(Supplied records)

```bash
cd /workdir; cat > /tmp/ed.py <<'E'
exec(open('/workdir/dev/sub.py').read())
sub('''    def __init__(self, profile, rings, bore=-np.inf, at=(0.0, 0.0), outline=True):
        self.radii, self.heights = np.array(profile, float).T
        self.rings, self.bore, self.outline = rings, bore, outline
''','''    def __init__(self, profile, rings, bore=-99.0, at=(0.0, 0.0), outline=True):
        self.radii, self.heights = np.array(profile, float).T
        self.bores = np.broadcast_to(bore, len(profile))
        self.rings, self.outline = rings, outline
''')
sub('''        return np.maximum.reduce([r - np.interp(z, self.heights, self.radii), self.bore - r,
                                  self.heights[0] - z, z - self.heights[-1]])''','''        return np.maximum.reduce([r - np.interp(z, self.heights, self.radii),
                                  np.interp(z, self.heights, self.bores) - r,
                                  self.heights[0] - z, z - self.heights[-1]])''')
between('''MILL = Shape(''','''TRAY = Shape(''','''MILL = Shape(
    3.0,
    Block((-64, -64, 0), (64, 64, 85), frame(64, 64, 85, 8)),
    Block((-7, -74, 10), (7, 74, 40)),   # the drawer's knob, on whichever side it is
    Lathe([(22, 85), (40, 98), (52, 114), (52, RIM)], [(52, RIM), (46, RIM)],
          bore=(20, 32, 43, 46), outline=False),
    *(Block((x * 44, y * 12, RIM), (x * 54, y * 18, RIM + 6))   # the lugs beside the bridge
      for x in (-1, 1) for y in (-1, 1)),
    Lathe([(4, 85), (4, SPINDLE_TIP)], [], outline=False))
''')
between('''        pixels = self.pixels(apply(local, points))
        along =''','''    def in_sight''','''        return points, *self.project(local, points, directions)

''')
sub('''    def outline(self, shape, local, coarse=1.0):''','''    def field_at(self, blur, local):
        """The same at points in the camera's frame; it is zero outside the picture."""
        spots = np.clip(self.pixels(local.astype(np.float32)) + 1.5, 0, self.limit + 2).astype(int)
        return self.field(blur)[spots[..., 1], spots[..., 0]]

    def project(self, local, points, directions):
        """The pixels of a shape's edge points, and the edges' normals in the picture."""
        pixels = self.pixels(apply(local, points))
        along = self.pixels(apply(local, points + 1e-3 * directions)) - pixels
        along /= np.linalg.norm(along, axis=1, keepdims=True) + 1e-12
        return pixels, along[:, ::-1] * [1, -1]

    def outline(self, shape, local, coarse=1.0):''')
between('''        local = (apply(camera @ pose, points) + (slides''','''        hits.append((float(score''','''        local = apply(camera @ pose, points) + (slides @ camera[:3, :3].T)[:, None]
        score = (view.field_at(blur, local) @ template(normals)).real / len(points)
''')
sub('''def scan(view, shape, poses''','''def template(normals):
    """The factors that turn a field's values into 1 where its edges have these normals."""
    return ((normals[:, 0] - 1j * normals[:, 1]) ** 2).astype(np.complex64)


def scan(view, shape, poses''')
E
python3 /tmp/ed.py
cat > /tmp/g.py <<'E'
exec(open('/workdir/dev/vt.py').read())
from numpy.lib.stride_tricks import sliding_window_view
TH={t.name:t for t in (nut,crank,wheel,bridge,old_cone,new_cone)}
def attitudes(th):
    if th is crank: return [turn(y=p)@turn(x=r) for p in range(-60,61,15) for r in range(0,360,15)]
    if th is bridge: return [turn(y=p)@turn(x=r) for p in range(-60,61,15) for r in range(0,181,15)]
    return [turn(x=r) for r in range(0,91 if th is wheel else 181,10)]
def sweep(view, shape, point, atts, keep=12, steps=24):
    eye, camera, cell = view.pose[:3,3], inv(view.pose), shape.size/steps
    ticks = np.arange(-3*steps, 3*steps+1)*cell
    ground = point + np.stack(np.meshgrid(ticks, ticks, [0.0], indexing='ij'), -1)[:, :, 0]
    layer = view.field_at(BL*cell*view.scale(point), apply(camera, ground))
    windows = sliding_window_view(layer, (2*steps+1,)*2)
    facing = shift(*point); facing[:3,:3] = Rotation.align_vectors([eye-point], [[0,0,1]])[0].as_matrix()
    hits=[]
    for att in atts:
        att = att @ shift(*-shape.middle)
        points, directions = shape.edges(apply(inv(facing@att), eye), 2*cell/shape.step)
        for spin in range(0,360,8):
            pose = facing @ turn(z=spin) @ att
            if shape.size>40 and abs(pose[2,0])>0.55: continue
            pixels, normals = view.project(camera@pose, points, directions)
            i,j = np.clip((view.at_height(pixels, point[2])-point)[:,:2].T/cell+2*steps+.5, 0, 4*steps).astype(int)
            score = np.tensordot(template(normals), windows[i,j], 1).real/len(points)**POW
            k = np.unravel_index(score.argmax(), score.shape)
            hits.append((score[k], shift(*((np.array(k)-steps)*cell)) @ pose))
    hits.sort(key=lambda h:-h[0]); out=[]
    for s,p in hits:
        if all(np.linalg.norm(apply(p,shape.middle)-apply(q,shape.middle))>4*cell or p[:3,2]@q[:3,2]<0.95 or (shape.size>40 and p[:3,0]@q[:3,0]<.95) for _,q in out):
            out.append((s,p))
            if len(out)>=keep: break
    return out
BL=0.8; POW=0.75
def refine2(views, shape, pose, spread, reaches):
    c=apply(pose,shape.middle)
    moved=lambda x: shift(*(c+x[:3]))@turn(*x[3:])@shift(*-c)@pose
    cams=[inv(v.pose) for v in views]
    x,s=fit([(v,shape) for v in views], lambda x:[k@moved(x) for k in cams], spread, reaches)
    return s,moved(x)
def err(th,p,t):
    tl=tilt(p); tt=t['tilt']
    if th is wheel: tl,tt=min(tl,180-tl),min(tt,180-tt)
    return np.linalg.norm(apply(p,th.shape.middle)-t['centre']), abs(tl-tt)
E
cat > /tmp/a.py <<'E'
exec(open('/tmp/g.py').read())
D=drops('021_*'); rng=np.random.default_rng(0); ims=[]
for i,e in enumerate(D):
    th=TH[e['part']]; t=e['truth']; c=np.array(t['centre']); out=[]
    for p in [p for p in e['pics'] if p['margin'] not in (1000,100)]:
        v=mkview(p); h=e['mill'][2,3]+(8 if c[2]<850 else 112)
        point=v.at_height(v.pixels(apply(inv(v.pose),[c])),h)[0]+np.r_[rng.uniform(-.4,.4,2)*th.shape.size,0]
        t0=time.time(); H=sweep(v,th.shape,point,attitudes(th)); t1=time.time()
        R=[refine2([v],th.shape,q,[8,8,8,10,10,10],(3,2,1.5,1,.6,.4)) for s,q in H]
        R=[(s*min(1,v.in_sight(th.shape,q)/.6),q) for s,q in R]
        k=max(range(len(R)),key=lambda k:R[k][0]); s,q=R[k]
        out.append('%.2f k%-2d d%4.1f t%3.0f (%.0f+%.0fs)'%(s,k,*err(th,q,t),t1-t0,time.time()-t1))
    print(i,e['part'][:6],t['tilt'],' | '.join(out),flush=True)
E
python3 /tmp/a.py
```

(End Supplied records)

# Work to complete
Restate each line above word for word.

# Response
```bash
cd /workdir; cat > /tmp/ed.py <<'E'
exec(open('/workdir/dev/sub.py').read())
sub('''    def __init__(self, profile, rings, bore=-np.inf, at=(0.0, 0.0), outline=True):
        self.radii, self.heights = np.array(profile, float).T
        self.rings, self.bore, self.outline = rings, bore, outline
''','''    def __init__(self, profile, rings, bore=-99.0, at=(0.0, 0.0), outline=True):
        self.radii, self.heights = np.array(profile, float).T
        self.bores = np.broadcast_to(bore, len(profile))
        self.rings, self.outline = rings, outline
''')
sub('''        return np.maximum.reduce([r - np.interp(z, self.heights, self.radii), self.bore - r,
                                  self.heights[0] - z, z - self.heights[-1]])''','''        return np.maximum.reduce([r - np.interp(z, self.heights, self.radii),
                                  np.interp(z, self.heights, self.bores) - r,
                                  self.heights[0] - z, z - self.heights[-1]])''')
between('''MILL = Shape(''','''TRAY = Shape(''','''MILL = Shape(
    3.0,
    Block((-64, -64, 0), (64, 64, 85), frame(64, 64, 85, 8)),
    Block((-7, -74, 10), (7, 74, 40)),   # the drawer's knob, on whichever side it is
    Lathe([(22, 85), (40, 98), (52, 114), (52, RIM)], [(52, RIM), (46, RIM)],
          bore=(20, 32, 43, 46), outline=False),
    *(Block((x * 44, y * 12, RIM), (x * 54, y * 18, RIM + 6))   # the lugs beside the bridge
      for x in (-1, 1) for y in (-1, 1)),
    Lathe([(4, 85), (4, SPINDLE_TIP)], [], outline=False))
''')
between('''        pixels = self.pixels(apply(local, points))
        along =''','''    def in_sight''','''        return points, *self.project(local, points, directions)

''')
sub('''    def outline(self, shape, local, coarse=1.0):''','''    def field_at(self, blur, local):
        """The same at points in the camera's frame; it is zero outside the picture."""
        spots = np.clip(self.pixels(local.astype(np.float32)) + 1.5, 0, self.limit + 2).astype(int)
        return self.field(blur)[spots[..., 1], spots[..., 0]]

    def project(self, local, points, directions):
        """The pixels of a shape's edge points, and the edges' normals in the picture."""
        pixels = self.pixels(apply(local, points))
        along = self.pixels(apply(local, points + 1e-3 * directions)) - pixels
        along /= np.linalg.norm(along, axis=1, keepdims=True) + 1e-12
        return pixels, along[:, ::-1] * [1, -1]

    def outline(self, shape, local, coarse=1.0):''')
between('''        local = (apply(camera @ pose, points) + (slides''','''        hits.append((float(score''','''        local = apply(camera @ pose, points) + (slides @ camera[:3, :3].T)[:, None]
        score = (view.field_at(blur, local) @ template(normals)).real / len(points)
''')
sub('''def scan(view, shape, poses''','''def template(normals):
    """The factors that turn a field's values into 1 where its edges have these normals."""
    return ((normals[:, 0] - 1j * normals[:, 1]) ** 2).astype(np.complex64)


def scan(view, shape, poses''')
E
python3 /tmp/ed.py
cat > /tmp/g.py <<'E'
exec(open('/workdir/dev/vt.py').read())
from numpy.lib.stride_tricks import sliding_window_view
TH={t.name:t for t in (nut,crank,wheel,bridge,old_cone,new_cone)}
def attitudes(th):
    if th is crank: return [turn(y=p)@turn(x=r) for p in range(-60,61,15) for r in range(0,360,15)]
    if th is bridge: return [turn(y=p)@turn(x=r) for p in range(-60,61,15) for r in range(0,181,15)]
    return [turn(x=r) for r in range(0,91 if th is wheel else 181,10)]
def sweep(view, shape, point, atts, keep=12, steps=24):
    eye, camera, cell = view.pose[:3,3], inv(view.pose), shape.size/steps
    ticks = np.arange(-3*steps, 3*steps+1)*cell
    ground = point + np.stack(np.meshgrid(ticks, ticks, [0.0], indexing='ij'), -1)[:, :, 0]
    layer = view.field_at(BL*cell*view.scale(point), apply(camera, ground))
    windows = sliding_window_view(layer, (2*steps+1,)*2)
    facing = shift(*point); facing[:3,:3] = Rotation.align_vectors([eye-point], [[0,0,1]])[0].as_matrix()
    hits=[]
    for att in atts:
        att = att @ shift(*-shape.middle)
        points, directions = shape.edges(apply(inv(facing@att), eye), 2*cell/shape.step)
        for spin in range(0,360,8):
            pose = facing @ turn(z=spin) @ att
            if shape.size>40 and abs(pose[2,0])>0.55: continue
            pixels, normals = view.project(camera@pose, points, directions)
            i,j = np.clip((view.at_height(pixels, point[2])-point)[:,:2].T/cell+2*steps+.5, 0, 4*steps).astype(int)
            score = np.tensordot(template(normals), windows[i,j], 1).real/len(points)**POW
            k = np.unravel_index(score.argmax(), score.shape)
            hits.append((score[k], shift(*((np.array(k)-steps)*cell)) @ pose))
    hits.sort(key=lambda h:-h[0]); out=[]
    for s,p in hits:
        if all(np.linalg.norm(apply(p,shape.middle)-apply(q,shape.middle))>4*cell or p[:3,2]@q[:3,2]<0.95 or (shape.size>40 and p[:3,0]@q[:3,0]<.95) for _,q in out):
            out.append((s,p))
            if len(out)>=keep: break
    return out
BL=0.8; POW=0.75
def refine2(views, shape, pose, spread, reaches):
    c=apply(pose,shape.middle)
    moved=lambda x: shift(*(c+x[:3]))@turn(*x[3:])@shift(*-c)@pose
    cams=[inv(v.pose) for v in views]
    x,s=fit([(v,shape) for v in views], lambda x:[k@moved(x) for k in cams], spread, reaches)
    return s,moved(x)
def err(th,p,t):
    tl=tilt(p); tt=t['tilt']
    if th is wheel: tl,tt=min(tl,180-tl),min(tt,180-tt)
    return np.linalg.norm(apply(p,th.shape.middle)-t['centre']), abs(tl-tt)
E
cat > /tmp/a.py <<'E'
exec(open('/tmp/g.py').read())
D=drops('021_*'); rng=np.random.default_rng(0); ims=[]
for i,e in enumerate(D):
    th=TH[e['part']]; t=e['truth']; c=np.array(t['centre']); out=[]
    for p in [p for p in e['pics'] if p['margin'] not in (1000,100)]:
        v=mkview(p); h=e['mill'][2,3]+(8 if c[2]<850 else 112)
        point=v.at_height(v.pixels(apply(inv(v.pose),[c])),h)[0]+np.r_[rng.uniform(-.4,.4,2)*th.shape.size,0]
        t0=time.time(); H=sweep(v,th.shape,point,attitudes(th)); t1=time.time()
        R=[refine2([v],th.shape,q,[8,8,8,10,10,10],(3,2,1.5,1,.6,.4)) for s,q in H]
        R=[(s*min(1,v.in_sight(th.shape,q)/.6),q) for s,q in R]
        k=max(range(len(R)),key=lambda k:R[k][0]); s,q=R[k]
        out.append('%.2f k%-2d d%4.1f t%3.0f (%.0f+%.0fs)'%(s,k,*err(th,q,t),t1-t0,time.time()-t1))
    print(i,e['part'][:6],t['tilt'],' | '.join(out),flush=True)
E
python3 /tmp/a.py
```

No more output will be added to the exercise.